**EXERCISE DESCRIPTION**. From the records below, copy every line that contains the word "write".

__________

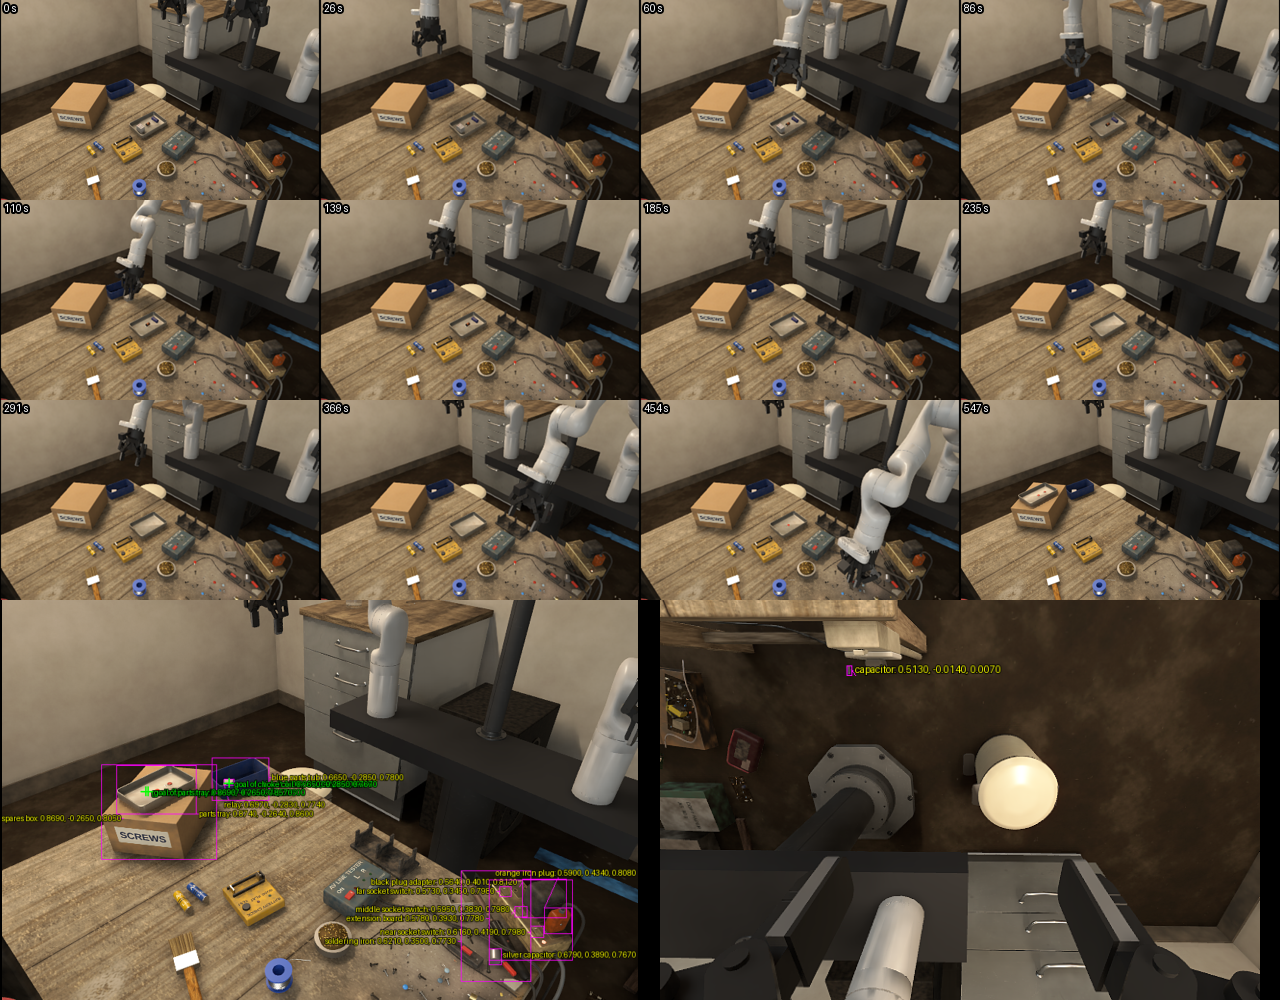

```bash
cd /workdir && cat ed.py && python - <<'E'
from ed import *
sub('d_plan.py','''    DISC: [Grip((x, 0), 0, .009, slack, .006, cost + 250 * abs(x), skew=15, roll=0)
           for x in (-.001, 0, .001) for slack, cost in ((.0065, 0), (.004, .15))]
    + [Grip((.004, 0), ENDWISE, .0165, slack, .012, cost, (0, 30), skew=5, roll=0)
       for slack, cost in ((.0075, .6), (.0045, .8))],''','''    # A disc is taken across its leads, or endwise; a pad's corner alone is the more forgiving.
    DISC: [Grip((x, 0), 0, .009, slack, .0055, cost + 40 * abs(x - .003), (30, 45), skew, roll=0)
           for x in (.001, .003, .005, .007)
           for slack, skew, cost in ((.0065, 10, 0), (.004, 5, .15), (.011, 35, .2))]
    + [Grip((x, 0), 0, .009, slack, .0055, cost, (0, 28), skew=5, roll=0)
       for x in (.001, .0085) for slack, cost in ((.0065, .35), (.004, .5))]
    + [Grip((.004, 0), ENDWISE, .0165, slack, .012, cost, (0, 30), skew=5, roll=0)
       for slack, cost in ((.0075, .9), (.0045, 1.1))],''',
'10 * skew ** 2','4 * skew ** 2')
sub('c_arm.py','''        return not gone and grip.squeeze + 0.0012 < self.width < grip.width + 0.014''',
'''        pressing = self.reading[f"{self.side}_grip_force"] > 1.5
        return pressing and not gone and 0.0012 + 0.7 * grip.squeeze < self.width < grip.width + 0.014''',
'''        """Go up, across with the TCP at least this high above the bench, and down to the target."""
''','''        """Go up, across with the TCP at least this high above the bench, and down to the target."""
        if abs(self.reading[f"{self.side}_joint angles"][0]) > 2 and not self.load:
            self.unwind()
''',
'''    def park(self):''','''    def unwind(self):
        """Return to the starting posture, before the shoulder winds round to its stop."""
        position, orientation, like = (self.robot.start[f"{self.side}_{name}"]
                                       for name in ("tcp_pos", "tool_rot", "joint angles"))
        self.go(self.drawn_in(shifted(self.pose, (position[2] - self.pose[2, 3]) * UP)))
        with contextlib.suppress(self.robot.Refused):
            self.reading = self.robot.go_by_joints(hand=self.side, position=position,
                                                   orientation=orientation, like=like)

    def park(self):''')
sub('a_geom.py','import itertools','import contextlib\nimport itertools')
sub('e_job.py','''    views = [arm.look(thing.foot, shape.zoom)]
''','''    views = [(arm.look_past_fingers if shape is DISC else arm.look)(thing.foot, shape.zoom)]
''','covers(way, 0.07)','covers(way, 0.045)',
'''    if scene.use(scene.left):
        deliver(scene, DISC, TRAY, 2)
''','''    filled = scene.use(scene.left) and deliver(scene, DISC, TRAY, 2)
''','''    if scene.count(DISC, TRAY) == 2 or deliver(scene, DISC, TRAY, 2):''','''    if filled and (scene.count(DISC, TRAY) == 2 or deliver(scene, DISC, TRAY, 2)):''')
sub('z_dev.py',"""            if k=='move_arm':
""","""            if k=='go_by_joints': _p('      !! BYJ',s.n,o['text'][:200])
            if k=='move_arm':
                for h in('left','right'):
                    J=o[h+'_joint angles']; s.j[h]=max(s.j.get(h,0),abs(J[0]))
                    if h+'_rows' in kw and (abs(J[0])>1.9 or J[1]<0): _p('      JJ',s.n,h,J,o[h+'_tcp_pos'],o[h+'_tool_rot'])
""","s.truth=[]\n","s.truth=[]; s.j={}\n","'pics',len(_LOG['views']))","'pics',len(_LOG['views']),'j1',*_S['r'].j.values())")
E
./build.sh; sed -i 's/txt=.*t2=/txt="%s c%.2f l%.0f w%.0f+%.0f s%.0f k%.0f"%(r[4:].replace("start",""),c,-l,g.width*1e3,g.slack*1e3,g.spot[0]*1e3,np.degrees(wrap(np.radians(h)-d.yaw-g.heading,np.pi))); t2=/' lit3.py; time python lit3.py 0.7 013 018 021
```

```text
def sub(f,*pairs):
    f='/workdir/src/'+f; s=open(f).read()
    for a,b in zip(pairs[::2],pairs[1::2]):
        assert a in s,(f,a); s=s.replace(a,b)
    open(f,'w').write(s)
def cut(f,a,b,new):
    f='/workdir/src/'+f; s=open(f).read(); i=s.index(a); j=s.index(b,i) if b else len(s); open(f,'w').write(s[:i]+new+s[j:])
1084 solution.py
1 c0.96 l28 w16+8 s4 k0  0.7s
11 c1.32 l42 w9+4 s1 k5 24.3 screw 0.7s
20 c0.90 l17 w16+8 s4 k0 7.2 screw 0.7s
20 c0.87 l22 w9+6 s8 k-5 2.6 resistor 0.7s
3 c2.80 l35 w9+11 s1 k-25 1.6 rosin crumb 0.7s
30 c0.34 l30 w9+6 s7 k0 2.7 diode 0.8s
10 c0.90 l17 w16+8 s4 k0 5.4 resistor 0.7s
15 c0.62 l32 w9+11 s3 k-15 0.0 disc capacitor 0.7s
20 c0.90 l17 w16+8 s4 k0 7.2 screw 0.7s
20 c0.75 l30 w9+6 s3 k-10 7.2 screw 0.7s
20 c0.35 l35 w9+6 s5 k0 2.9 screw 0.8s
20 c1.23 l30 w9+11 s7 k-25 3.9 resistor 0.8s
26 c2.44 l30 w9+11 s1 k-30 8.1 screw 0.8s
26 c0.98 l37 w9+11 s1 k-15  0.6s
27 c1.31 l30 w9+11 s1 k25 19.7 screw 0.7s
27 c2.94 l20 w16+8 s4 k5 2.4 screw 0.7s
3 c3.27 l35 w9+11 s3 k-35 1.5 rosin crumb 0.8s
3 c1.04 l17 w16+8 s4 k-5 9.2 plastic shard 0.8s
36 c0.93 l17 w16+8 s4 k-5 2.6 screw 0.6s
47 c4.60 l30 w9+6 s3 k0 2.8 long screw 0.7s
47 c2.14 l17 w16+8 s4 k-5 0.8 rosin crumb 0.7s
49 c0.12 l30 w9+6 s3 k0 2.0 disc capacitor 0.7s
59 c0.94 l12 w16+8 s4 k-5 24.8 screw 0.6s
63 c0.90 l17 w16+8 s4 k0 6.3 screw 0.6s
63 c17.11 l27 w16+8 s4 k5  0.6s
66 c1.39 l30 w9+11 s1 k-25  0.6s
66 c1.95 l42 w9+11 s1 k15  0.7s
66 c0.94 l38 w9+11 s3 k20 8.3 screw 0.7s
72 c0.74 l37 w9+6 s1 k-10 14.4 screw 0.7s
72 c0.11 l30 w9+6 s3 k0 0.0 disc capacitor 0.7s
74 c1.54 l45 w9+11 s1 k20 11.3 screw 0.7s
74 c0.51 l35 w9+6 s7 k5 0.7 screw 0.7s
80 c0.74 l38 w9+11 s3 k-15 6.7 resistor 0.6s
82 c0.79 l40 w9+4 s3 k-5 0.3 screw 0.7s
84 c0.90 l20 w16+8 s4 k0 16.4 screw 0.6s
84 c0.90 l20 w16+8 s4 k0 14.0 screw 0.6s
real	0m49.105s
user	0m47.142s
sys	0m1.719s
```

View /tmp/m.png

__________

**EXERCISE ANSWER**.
    open(f,'w').write(s)
    f='/workdir/src/'+f; s=open(f).read(); i=s.index(a); j=s.index(b,i) if b else len(s); open(f,'w').write(s[:i]+new+s[j:])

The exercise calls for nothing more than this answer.